Perhaps it is Fallow.
The shrew turns over her shoulder to peer at my wedding ring in the middle of the room beyond amongst the poison mushrooms and greens. “There is something else you meant to accomplish here, too, right? Beyond motherhood?”
“To find Henry.” This course, I never forgot. It is clearer in The Thicket than it was out of it. That my memory for that goal remains firmly intact while the goals of the world I came from are far away helps cement my belief that Henry is here. “I do not believe he is dead. I think he must be here.”
“He must have been a good man to capture your heart and attention as he has.” Her eyes stray to the dead shrew by her feet, and she shakes her head again. If she could, I think she’d cluck her tongue. The shrew leads me down the hall and back to the room that is open to the woods where it is now night. Her eyes remain transfixed on my wedding band. “I think I used to have a husband like that. He’s not here, though. I no longer remember anything about him. Maybe I made him up.”
She shrugs, as if the loss of her other life once upon a time is a small thing. I do not think I could ever shrug at the lost memories of Anne and Henry, but it could be that this creature—this mother—once felt the same.There is no telling how long she has been trapped here. Magic enough to turn her into a shrew and turn a knothole into a home exists here. My grief might be less acute or, at the very least, something I prefer not to dwell on, in a hundred years. Five-hundred. More.
Forgetting Anne is not an option. Fallow warned me of forgetting and growing lost. I cannot afford to let him be right.

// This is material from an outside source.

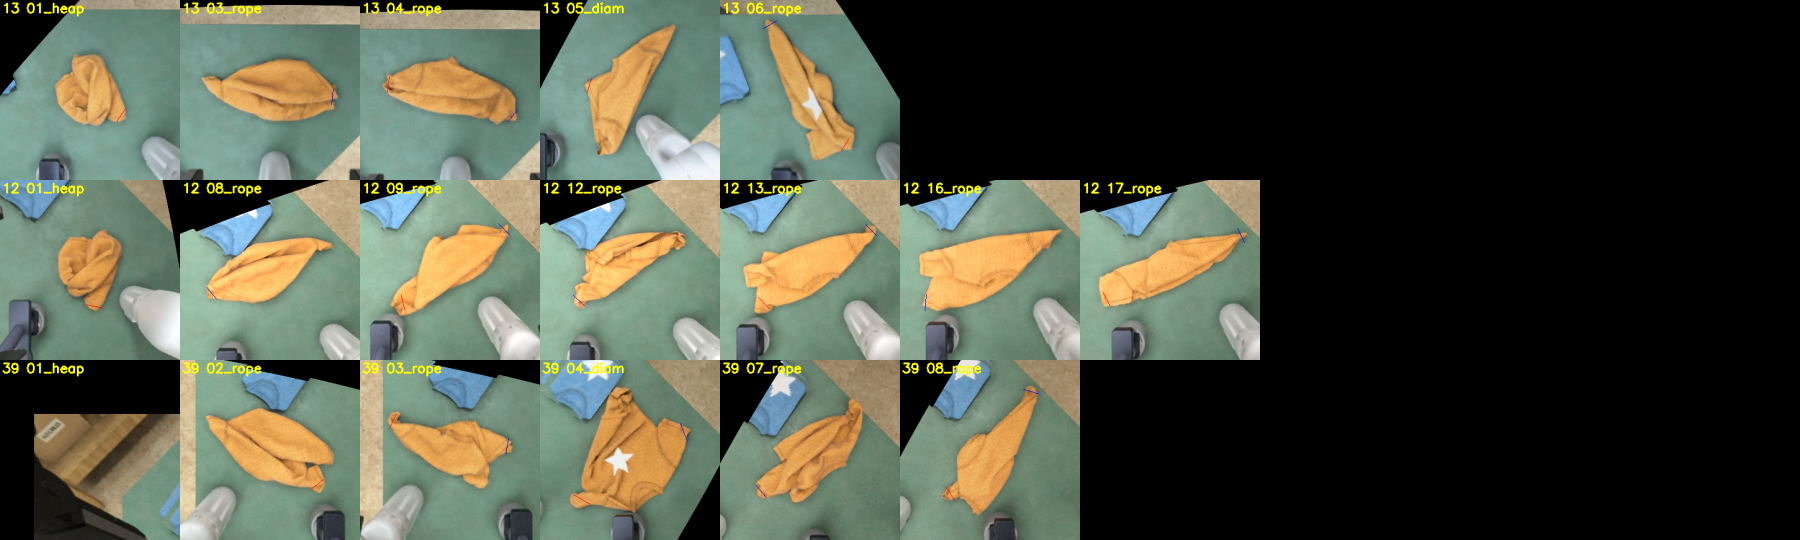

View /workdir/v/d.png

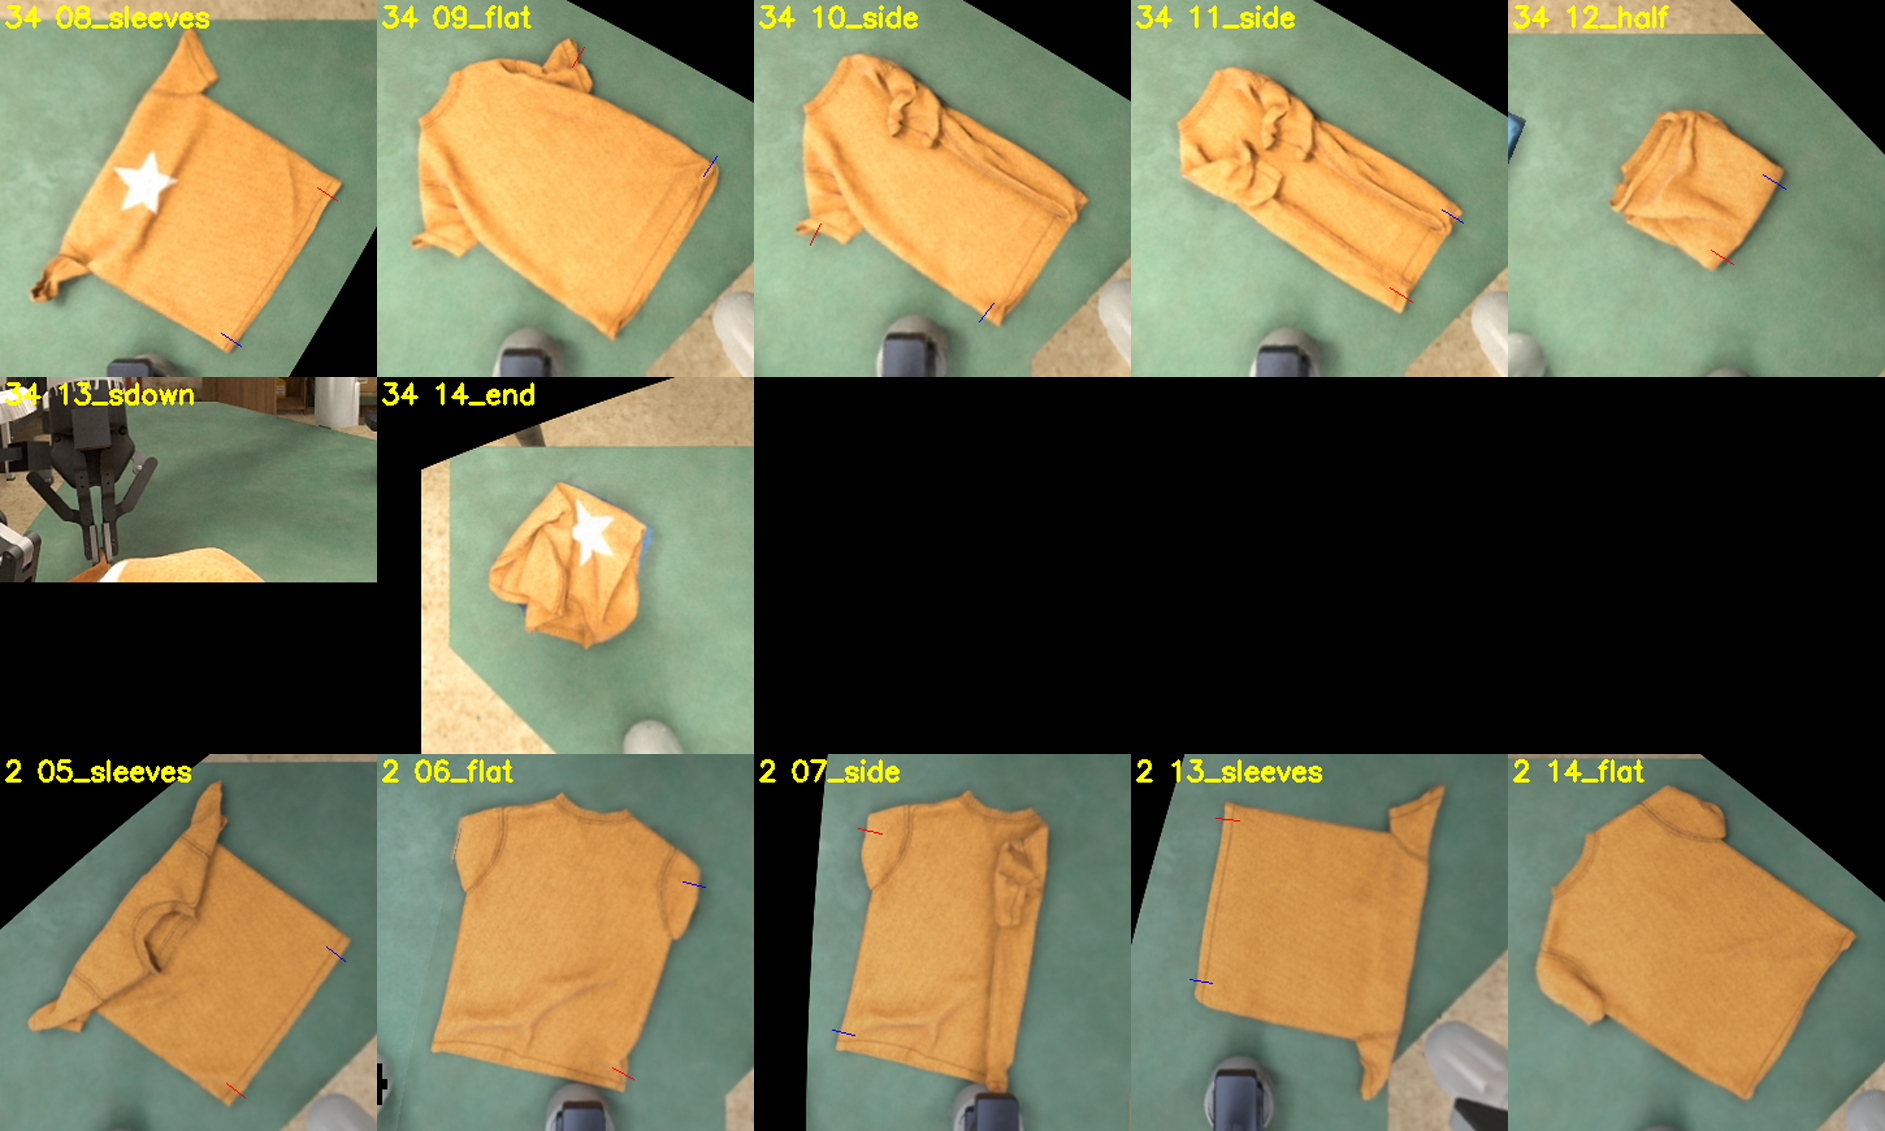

Peering out, many trees are lit up just like this one. Each knothole has a little home and a shrew inside, watching us. A village of women who have been transformed by the now dead man. I suppose killing him did nothing toward breaking the spell over them.
“Will I be small forever?”
She points into the night where an owl watches with sleepy, yellow eyes. “Does it matter? You still have a digger with you.” Fallow blinks at me from inside the host animal. Perhaps Fallow is a ghost of some kind. Maybe a soul, as those exist with great importance here. He has to make, or take, bodies for himself. He doesn’t have one of his own, which I imagine was a terrifying thing to realize whenever and however it came to pass. “The Keeper needs you to be good and lost before you reach him. Your digger is still here, so you still have time.”
It is a struggle to fit her words into the narrative I’ve been building for myself in this place all day, but it does not matter. I know so little that the pieces I’ve been given leave mostly white space. My picture remains to be revealed.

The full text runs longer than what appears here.